Bobby is an expert when dealing with next-of-kin.

And the wild turkeys that excited me so? Well, Bobby says there are about 20 domestic gobblers living in an old chicken house at the Miller place just north of town. They’re not wild turkeys, and please tell hunters not to shoot into the chicken house.

He has two roosters that like to have a crowing contest to greet the dawn. He has not named them. Neither has he declared a winner.

I also heard cows. That’s right, Bobby says. He’s got both kinds — beef and dairy cattle.

Also, some donkeys and about 15 exotic goats. Neither the donkeys nor the goats make a lot of noise. Well, one donkey kinda does, but the others kinda don’t.

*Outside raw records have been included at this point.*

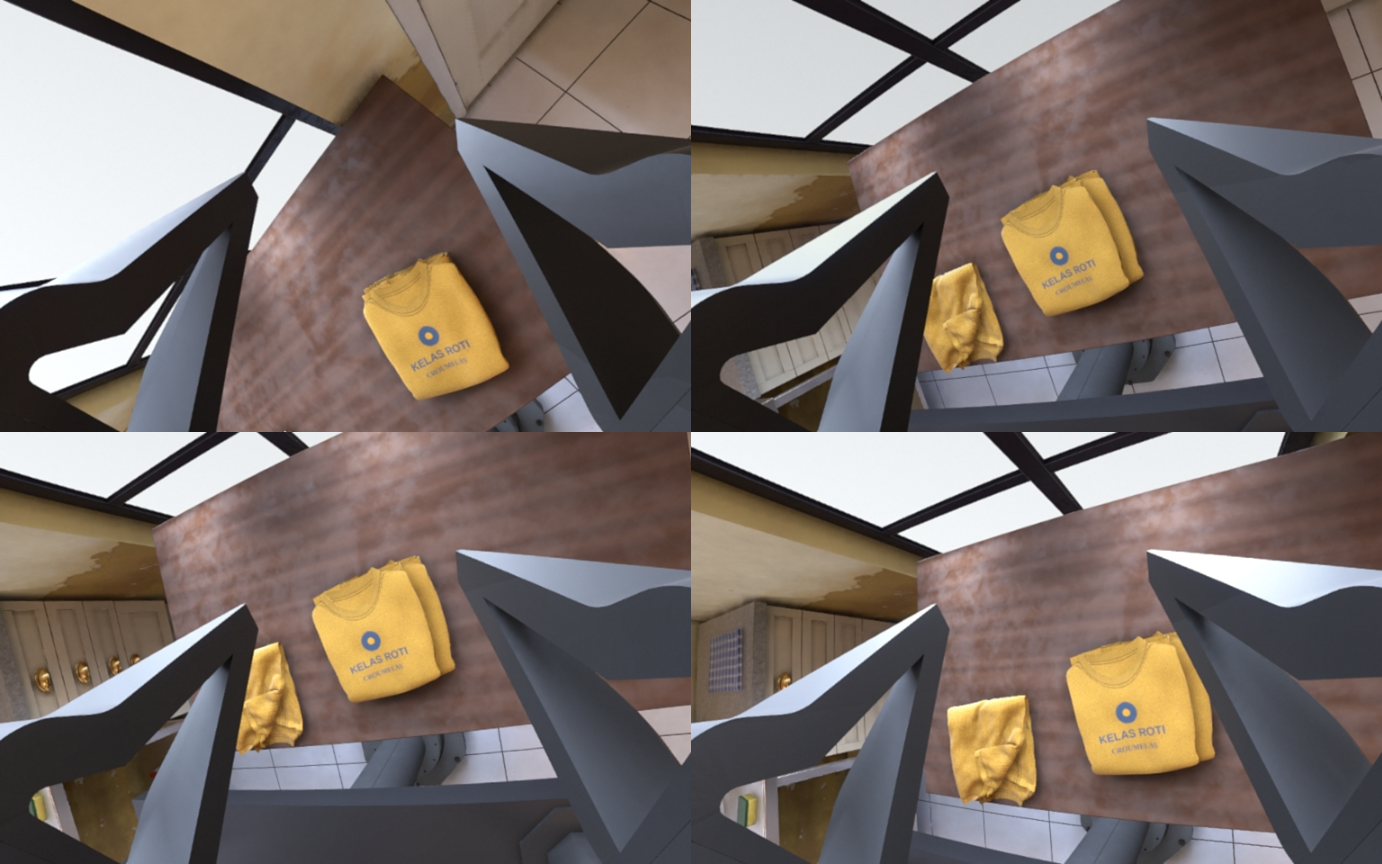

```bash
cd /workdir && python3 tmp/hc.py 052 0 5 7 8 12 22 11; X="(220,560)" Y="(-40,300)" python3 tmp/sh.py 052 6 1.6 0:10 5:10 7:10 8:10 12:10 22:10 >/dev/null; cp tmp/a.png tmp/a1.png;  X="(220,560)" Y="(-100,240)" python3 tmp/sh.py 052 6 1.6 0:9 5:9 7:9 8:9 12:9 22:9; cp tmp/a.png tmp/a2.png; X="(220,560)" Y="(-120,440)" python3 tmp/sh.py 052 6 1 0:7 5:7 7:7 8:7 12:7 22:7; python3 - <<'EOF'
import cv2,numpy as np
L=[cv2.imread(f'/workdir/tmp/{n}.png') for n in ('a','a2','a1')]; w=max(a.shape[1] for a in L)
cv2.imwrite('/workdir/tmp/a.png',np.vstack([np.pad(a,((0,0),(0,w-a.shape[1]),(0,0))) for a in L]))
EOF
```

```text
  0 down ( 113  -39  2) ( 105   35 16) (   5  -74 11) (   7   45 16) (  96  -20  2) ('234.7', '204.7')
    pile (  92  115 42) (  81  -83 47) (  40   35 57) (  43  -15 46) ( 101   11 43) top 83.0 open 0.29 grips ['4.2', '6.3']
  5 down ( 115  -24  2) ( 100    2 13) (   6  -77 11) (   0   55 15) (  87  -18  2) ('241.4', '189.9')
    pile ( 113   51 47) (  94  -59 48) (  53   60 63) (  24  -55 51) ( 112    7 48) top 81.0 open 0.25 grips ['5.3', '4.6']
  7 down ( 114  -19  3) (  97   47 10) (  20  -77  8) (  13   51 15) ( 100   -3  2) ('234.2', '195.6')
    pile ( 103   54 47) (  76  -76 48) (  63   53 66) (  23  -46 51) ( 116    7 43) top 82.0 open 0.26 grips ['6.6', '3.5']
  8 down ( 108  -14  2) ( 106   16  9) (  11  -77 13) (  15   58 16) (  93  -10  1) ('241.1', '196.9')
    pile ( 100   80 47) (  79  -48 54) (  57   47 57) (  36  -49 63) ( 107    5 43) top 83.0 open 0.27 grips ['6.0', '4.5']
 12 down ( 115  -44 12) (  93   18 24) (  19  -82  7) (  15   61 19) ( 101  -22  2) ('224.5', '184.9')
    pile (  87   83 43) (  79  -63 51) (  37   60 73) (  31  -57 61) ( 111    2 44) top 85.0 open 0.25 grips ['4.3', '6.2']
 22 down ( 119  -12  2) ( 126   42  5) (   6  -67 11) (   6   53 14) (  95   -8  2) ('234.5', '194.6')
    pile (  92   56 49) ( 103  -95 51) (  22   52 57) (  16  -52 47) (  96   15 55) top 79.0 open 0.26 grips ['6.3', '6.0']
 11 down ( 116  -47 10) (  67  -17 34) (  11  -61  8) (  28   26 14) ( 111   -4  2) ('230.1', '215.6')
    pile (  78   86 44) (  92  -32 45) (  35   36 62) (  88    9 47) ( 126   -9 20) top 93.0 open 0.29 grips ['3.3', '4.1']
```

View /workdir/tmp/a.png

The dogs and the goats share another old chicken shed. Goats are quiet. As long as turkey hunters don’t shoot into the building. Or unless the geese honk too much when they fly in. That can get the goats stirred-up as you might imagine.

I may have heard an owl, but bobby swears he doesn’t have an owl. He hasn’t even heard one and he thinks I’m just making it up.

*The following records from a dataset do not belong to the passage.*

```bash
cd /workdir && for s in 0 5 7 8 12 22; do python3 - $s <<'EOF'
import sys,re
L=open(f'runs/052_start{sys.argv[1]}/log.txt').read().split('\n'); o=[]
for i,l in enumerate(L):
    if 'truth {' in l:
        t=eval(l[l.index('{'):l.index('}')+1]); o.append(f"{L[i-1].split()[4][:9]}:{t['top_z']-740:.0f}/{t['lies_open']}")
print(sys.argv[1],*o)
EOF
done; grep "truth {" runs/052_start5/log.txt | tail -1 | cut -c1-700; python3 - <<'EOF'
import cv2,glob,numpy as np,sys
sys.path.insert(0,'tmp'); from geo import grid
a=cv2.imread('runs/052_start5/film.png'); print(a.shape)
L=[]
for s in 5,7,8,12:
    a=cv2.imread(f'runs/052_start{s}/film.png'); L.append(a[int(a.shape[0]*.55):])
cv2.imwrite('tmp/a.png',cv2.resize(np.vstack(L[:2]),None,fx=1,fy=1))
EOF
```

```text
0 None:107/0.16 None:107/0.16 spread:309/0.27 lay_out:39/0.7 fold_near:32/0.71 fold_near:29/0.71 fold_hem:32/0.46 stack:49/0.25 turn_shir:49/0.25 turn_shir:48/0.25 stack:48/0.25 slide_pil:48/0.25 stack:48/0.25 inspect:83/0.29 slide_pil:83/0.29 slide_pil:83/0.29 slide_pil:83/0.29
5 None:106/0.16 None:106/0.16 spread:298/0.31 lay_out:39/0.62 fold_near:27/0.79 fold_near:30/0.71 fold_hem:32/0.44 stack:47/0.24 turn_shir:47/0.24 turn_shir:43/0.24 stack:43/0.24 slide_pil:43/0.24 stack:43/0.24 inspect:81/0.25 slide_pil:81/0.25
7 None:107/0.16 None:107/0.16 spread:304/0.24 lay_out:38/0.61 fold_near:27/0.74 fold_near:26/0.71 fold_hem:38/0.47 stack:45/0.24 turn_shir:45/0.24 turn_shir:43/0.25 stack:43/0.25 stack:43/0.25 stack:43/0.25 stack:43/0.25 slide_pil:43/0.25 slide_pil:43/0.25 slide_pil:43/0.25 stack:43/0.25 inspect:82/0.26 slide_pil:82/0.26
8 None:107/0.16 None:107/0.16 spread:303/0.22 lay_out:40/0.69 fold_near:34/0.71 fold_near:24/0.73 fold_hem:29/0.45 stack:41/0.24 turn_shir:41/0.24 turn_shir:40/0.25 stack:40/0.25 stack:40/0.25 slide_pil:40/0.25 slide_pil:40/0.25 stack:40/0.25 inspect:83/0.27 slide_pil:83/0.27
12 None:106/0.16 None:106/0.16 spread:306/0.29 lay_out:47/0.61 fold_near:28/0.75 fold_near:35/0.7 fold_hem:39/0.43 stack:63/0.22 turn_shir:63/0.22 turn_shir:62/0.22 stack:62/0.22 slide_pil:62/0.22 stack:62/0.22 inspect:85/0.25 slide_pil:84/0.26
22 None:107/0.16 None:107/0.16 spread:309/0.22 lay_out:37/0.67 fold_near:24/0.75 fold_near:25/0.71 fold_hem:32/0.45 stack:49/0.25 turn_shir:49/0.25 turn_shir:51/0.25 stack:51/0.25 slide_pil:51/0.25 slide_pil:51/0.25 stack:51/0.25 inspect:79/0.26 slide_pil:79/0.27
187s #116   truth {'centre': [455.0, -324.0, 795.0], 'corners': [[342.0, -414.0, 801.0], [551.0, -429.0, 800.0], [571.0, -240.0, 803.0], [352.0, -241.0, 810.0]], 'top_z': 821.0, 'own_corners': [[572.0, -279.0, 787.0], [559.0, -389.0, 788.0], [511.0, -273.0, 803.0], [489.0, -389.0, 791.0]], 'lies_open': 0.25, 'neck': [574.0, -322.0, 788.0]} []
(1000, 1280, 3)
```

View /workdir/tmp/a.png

Otherwise, “You were hearing my very own little zoo,” he brags.

I asked: Do you ever get any complaints from neighbors?

“If someone calls to complain I tell them that the animals belong to Sheila,” he says rather smugly.

He’s telling the truth, Sheila says. And he’s not so much help taking care of the animals, either. Most of the work is done by Sheila and their daughter, Taylor.

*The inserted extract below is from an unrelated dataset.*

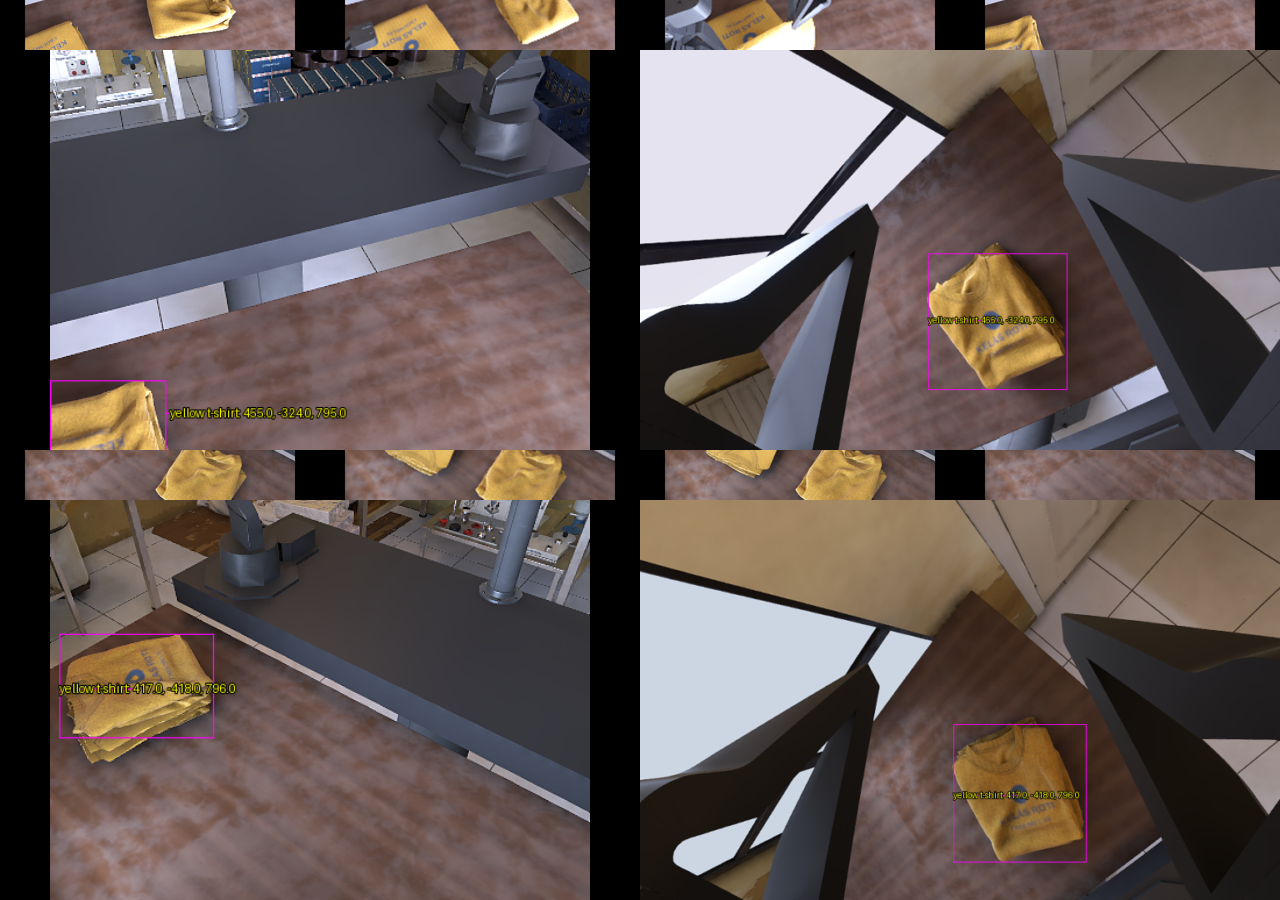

Bobby is pretty good at supervision and witty comments.

He would do more if he could just catch his breath from laughing at the newspaper columnist’s ignorance.

=—-= — =

(Old column continued) AN OBITUARY last week in the “Texarkana Gazette” had a Nashville connection even if our town wasn’t mentioned.

Chester Chandler “C.C.” Barnett of Texarkana died and was buried at age 88. Even up into his mid-80s CC kept working, and he frequently called upon the Tyson plant here on behalf of a Shreveport chemical company.

I always knew when CC was in town because one of his big old Cadillacs would be taking up two parking spaces at Western Sizzlin where he loved to take lunch.

CC was a vintage car collector, noted for his big fin preferences. He once told me that he liked to take one of his lunkers out on I-30 early on Saturdays and stir up the dust to New Boston and back at 120 mph.

His “CC” nickname was ironic because he was a staunch Baptist and wouldn’t dream of taking a drink (for you other staunch teetotalers, “CC” is also the abbreviation for Canadian Club rye whiskey which some hell-bound people take internally).

It was this Baptist connection that linked CC Barnett and me.

Jane and I stopped at his house a few years ago to gawk at the old Cadillacs that lined the driveway. He waved us onto his property and gave us a tour of all of his vintage cars. He was a most friendly, affable gent.

I introduced myself and he began laughing.

He said that a few years earlier he had bought some old Downtown Baptist Church meeting records that had found their way into a garage sale in Texarkana. Noted in the records was a church meeting in which several couples were expelled from the membership because they had gone to the opera on Sunday.

One man in the audience had fallen asleep during the meeting. When the “churched” couples got up to leave, the sleepy guy assumed the meeting was over and he got up and left, too.

The secretary thought that the man was quitting the congregation to show sympathy for the expelled couples.

When everything was straightened out, the meeting was called to order again, and the man was re-admitted to the congregation in good standing.

His name? Louie Graves, my paternal grandfather and namesake.

Even Bobby Miller would find it hard to believe that a teetotaler Baptist is in my ancestry. 

=—-= — =

THE TWINS: Dumb and Dumber. Some college football fans’ opinion of the committee that picked the playoff ‘Final Four.’ Not me.